Tuesday, December 18, 2012

One week to go?

I have shared with you and stood firm on God's word to me that He would bring Ty home around Christmas.  Well, here we are, one week before Christmas and no baby...not even a hint of a baby.  At times I feel like Noah - standing on the corner proclaiming this absurd promise from the Lord.  Some days I am confident and hopeful, other days I am full of doubt.  Either way, my God is faithful, He is trustworthy and He is good.  So many of you have been sweet to ask how things are going, but the truth is there's nothing new to share.  Today we are still waiting to be matched with Ty's birthmother.
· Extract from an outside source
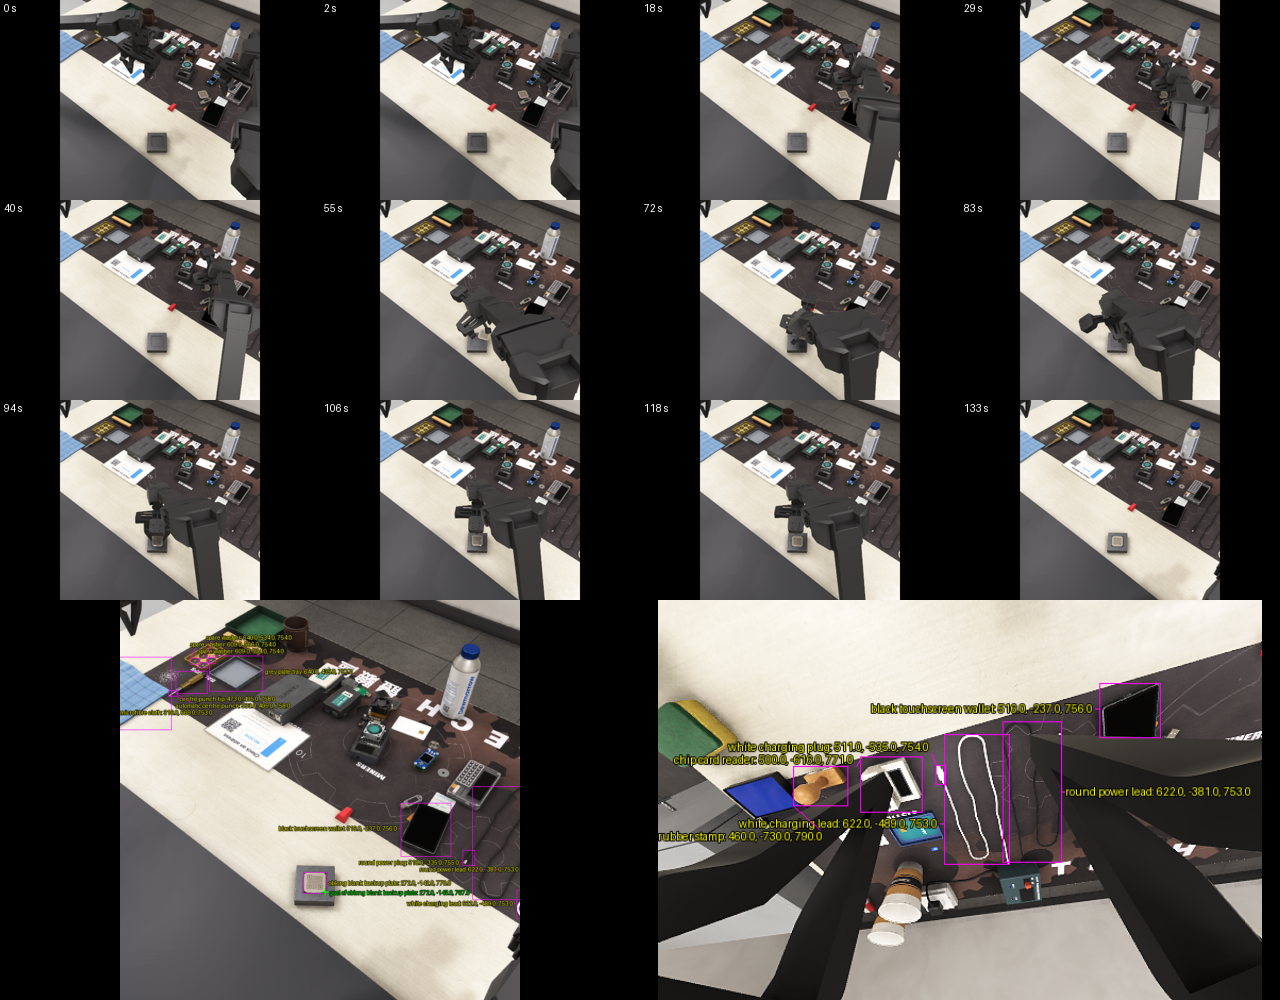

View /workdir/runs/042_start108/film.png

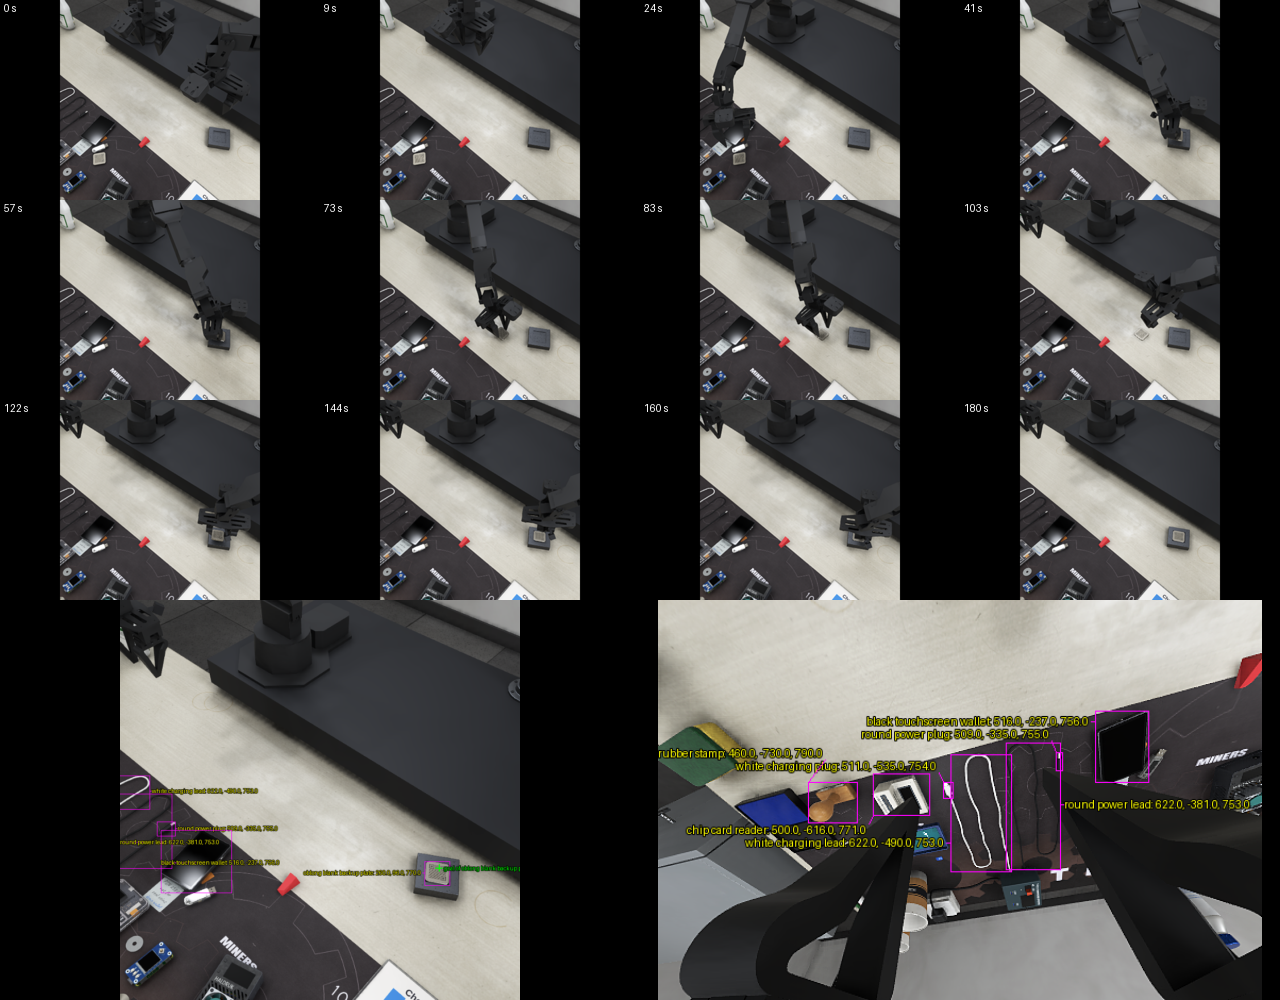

Should Christmas come and go next week with no sign of a baby, what does that mean?  I don't know.  I wish I had the answers.  Maybe I heard Him wrong.  Maybe I misunderstood.  Maybe His timing is still different.  Maybe we keep waiting.  The one thing I do know is that my God doesn't need me to defend Him.  I am human and I will do my best in hearing Him, loving Him and serving Him.  So today, we continue to wait...hopeful to bring home our sweet baby boy in time for Christmas.  Thank you for your continued prayers.



Related posts:
10/11/12 - Bread crumbs while we wait
9/23/12 - A bump in the road
7/10/12 - Save the adoption credit
6/29/12 - Bezi's Grand Opening
6/22/12 - We're over the first hump
5/21/12 - Out of the mouths of babes
5/13/12 - A far away dream comes near

1 comment:

  1. This is so good to read, sweet Carey! I have been thinking of your family lots and thinking about Ty!! I am standing with you and excited for you! I'm proud of you for having faith in your Master-regardless of how absurd or ridiculous it feels! He is faithful! And it will all be worth it!